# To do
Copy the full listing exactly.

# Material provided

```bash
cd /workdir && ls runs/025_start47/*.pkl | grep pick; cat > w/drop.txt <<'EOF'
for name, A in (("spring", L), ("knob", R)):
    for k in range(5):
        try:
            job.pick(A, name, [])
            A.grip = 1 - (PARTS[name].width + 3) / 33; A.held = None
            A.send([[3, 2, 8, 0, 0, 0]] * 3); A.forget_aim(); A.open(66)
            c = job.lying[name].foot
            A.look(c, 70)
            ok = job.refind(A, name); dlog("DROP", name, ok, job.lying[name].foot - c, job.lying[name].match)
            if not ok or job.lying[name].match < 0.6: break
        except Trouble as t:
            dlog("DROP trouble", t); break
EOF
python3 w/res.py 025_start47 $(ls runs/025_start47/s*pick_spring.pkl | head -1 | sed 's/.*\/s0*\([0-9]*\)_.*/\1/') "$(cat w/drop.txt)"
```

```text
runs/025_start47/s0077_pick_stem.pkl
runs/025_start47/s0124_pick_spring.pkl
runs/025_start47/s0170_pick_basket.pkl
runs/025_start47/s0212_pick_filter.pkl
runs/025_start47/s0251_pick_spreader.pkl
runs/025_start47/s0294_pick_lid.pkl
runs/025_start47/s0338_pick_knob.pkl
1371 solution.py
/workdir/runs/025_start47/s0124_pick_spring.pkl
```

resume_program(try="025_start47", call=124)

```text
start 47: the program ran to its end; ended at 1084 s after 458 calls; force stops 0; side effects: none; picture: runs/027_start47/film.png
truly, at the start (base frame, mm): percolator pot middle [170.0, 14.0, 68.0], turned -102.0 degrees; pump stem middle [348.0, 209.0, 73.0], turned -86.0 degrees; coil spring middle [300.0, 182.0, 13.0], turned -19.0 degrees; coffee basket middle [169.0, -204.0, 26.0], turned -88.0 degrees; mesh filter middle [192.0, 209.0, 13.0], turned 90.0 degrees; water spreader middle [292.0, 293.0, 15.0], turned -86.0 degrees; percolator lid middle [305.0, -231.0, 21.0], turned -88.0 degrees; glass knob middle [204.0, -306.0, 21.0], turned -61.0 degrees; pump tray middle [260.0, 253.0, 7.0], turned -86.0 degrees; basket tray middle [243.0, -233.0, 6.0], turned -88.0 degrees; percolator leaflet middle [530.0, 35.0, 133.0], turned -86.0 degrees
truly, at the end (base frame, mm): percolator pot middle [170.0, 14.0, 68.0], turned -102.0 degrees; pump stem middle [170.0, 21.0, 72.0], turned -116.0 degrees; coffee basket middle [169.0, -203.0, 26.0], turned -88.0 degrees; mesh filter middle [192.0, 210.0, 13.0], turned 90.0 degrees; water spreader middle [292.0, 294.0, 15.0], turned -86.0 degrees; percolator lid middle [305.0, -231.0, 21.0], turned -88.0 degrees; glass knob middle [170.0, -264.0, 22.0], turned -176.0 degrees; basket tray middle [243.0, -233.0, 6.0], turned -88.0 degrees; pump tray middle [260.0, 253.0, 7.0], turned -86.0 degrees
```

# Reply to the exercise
```bash
cd /workdir && ls runs/025_start47/*.pkl | grep pick; cat > w/drop.txt <<'EOF'
for name, A in (("spring", L), ("knob", R)):
    for k in range(5):
        try:
            job.pick(A, name, [])
            A.grip = 1 - (PARTS[name].width + 3) / 33; A.held = None
            A.send([[3, 2, 8, 0, 0, 0]] * 3); A.forget_aim(); A.open(66)
            c = job.lying[name].foot
            A.look(c, 70)
            ok = job.refind(A, name); dlog("DROP", name, ok, job.lying[name].foot - c, job.lying[name].match)
            if not ok or job.lying[name].match < 0.6: break
        except Trouble as t:
            dlog("DROP trouble", t); break
EOF
python3 w/res.py 025_start47 $(ls runs/025_start47/s*pick_spring.pkl | head -1 | sed 's/.*\/s0*\([0-9]*\)_.*/\1/') "$(cat w/drop.txt)"
```

```text
runs/025_start47/s0077_pick_stem.pkl
runs/025_start47/s0124_pick_spring.pkl
runs/025_start47/s0170_pick_basket.pkl
runs/025_start47/s0212_pick_filter.pkl
runs/025_start47/s0251_pick_spreader.pkl
runs/025_start47/s0294_pick_lid.pkl
runs/025_start47/s0338_pick_knob.pkl
1371 solution.py
/workdir/runs/025_start47/s0124_pick_spring.pkl
```

resume_program(try="025_start47", call=124)

```text
start 47: the program ran to its end; ended at 1084 s after 458 calls; force stops 0; side effects: none; picture: runs/027_start47/film.png
truly, at the start (base frame, mm): percolator pot middle [170.0, 14.0, 68.0], turned -102.0 degrees; pump stem middle [348.0, 209.0, 73.0], turned -86.0 degrees; coil spring middle [300.0, 182.0, 13.0], turned -19.0 degrees; coffee basket middle [169.0, -204.0, 26.0], turned -88.0 degrees; mesh filter middle [192.0, 209.0, 13.0], turned 90.0 degrees; water spreader middle [292.0, 293.0, 15.0], turned -86.0 degrees; percolator lid middle [305.0, -231.0, 21.0], turned -88.0 degrees; glass knob middle [204.0, -306.0, 21.0], turned -61.0 degrees; pump tray middle [260.0, 253.0, 7.0], turned -86.0 degrees; basket tray middle [243.0, -233.0, 6.0], turned -88.0 degrees; percolator leaflet middle [530.0, 35.0, 133.0], turned -86.0 degrees
truly, at the end (base frame, mm): percolator pot middle [170.0, 14.0, 68.0], turned -102.0 degrees; pump stem middle [170.0, 21.0, 72.0], turned -116.0 degrees; coffee basket middle [169.0, -203.0, 26.0], turned -88.0 degrees; mesh filter middle [192.0, 210.0, 13.0], turned 90.0 degrees; water spreader middle [292.0, 294.0, 15.0], turned -86.0 degrees; percolator lid middle [305.0, -231.0, 21.0], turned -88.0 degrees; glass knob middle [170.0, -264.0, 22.0], turned -176.0 degrees; basket tray middle [243.0, -233.0, 6.0], turned -88.0 degrees; pump tray middle [260.0, 253.0, 7.0], turned -86.0 degrees
```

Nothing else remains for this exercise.